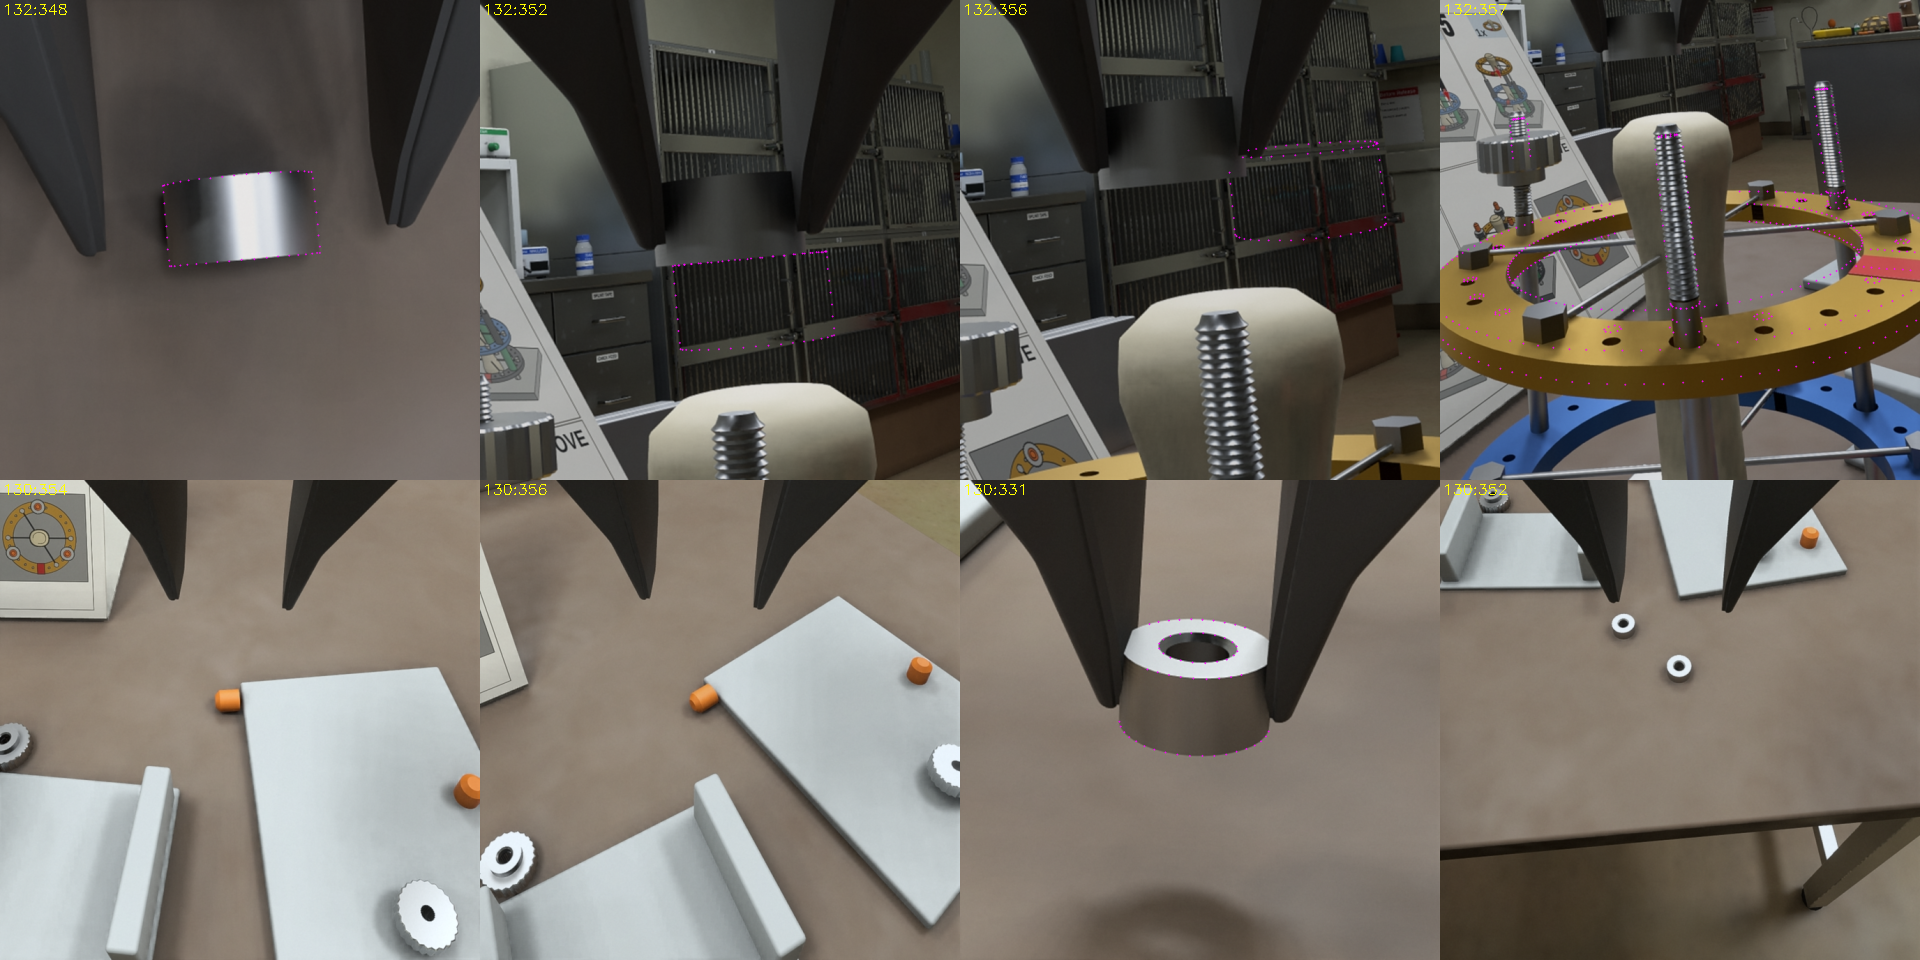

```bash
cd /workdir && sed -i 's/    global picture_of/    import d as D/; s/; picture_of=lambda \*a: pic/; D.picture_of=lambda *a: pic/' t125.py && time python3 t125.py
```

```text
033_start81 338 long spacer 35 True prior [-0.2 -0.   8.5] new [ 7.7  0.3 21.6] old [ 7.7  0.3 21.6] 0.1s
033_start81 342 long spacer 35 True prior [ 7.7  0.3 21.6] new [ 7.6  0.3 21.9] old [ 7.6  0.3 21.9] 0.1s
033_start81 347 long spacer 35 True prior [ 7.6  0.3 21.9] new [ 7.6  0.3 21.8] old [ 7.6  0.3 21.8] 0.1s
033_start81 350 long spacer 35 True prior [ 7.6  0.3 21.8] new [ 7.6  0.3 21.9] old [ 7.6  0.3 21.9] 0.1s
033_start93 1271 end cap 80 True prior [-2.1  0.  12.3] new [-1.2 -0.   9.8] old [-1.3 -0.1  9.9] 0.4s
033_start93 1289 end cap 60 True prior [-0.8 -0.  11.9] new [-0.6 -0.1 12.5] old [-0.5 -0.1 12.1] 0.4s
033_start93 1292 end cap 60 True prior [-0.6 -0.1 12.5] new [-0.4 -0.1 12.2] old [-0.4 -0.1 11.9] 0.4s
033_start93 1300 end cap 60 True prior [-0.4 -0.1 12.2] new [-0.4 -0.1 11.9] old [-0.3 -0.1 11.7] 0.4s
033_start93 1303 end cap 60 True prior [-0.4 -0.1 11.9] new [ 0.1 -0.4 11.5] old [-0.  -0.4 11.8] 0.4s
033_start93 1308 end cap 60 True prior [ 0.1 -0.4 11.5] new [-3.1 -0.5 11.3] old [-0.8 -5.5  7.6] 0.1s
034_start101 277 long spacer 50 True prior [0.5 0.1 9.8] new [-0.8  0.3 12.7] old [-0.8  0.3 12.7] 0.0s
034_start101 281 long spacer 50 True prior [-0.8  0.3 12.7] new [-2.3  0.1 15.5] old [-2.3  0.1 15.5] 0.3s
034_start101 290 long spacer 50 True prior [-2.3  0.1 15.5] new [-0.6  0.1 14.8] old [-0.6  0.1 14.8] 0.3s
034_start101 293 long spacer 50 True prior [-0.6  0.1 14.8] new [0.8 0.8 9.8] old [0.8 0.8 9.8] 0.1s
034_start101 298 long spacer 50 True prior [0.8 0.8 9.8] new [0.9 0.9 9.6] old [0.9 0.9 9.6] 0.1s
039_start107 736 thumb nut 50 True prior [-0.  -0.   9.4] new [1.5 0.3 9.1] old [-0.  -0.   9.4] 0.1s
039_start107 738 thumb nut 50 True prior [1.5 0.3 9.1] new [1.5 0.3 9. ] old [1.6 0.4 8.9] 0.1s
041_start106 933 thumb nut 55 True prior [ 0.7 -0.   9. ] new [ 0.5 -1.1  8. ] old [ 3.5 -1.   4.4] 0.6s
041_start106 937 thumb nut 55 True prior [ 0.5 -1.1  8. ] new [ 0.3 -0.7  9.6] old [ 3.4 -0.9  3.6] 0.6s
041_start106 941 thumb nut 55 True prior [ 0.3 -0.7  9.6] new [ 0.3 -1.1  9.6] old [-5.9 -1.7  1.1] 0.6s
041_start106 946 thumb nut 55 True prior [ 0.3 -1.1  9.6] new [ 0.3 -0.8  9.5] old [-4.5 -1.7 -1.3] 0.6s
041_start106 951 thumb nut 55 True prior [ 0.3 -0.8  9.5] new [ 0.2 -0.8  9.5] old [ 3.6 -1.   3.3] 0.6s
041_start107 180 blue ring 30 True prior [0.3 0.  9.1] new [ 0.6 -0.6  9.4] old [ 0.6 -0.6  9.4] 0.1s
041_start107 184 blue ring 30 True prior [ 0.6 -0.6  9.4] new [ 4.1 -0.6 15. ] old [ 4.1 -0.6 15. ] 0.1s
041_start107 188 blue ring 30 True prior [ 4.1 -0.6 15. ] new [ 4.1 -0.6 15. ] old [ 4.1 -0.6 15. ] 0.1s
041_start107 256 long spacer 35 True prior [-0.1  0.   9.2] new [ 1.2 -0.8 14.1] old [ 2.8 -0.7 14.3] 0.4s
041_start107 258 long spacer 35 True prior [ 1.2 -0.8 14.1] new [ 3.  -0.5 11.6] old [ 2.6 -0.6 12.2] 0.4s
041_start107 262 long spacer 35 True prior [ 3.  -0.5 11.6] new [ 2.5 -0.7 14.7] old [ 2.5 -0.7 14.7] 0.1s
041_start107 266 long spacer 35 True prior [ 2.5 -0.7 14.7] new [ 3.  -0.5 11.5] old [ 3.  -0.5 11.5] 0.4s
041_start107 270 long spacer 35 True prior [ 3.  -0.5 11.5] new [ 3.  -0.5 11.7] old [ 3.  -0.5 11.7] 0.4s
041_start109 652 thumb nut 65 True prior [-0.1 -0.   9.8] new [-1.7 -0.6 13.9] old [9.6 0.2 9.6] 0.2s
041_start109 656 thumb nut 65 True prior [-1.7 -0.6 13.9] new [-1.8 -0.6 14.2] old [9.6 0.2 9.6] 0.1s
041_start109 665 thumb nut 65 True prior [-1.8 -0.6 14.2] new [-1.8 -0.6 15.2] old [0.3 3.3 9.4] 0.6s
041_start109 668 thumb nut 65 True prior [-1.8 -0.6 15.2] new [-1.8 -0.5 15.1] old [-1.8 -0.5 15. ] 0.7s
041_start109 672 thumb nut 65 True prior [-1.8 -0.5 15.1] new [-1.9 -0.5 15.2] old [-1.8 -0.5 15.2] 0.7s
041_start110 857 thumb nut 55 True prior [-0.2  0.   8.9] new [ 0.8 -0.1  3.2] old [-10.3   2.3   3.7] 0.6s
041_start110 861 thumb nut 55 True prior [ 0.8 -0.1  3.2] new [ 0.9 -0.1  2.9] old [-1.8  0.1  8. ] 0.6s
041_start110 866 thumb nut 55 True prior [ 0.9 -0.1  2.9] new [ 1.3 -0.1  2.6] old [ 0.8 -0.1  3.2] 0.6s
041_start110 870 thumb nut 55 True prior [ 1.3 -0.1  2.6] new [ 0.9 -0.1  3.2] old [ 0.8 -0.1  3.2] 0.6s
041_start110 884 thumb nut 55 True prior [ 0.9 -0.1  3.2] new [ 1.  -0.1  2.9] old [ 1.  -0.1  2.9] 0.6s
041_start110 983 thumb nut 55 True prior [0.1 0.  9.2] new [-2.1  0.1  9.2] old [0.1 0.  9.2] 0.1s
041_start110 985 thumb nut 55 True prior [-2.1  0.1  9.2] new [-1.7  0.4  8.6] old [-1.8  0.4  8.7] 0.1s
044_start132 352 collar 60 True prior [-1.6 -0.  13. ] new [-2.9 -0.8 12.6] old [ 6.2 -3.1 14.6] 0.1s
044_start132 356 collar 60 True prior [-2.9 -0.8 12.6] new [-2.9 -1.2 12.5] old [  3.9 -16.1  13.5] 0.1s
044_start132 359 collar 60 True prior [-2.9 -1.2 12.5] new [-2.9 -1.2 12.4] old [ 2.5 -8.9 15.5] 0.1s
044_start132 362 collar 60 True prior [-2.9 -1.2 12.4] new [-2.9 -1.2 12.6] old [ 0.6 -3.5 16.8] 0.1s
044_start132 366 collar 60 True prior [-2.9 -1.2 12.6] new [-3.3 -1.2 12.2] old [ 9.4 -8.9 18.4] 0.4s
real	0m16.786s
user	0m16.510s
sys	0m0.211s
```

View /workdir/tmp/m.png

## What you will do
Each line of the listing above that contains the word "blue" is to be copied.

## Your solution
041_start107 180 blue ring 30 True prior [0.3 0.  9.1] new [ 0.6 -0.6  9.4] old [ 0.6 -0.6  9.4] 0.1s
041_start107 184 blue ring 30 True prior [ 0.6 -0.6  9.4] new [ 4.1 -0.6 15. ] old [ 4.1 -0.6 15. ] 0.1s
041_start107 188 blue ring 30 True prior [ 4.1 -0.6 15. ] new [ 4.1 -0.6 15. ] old [ 4.1 -0.6 15. ] 0.1s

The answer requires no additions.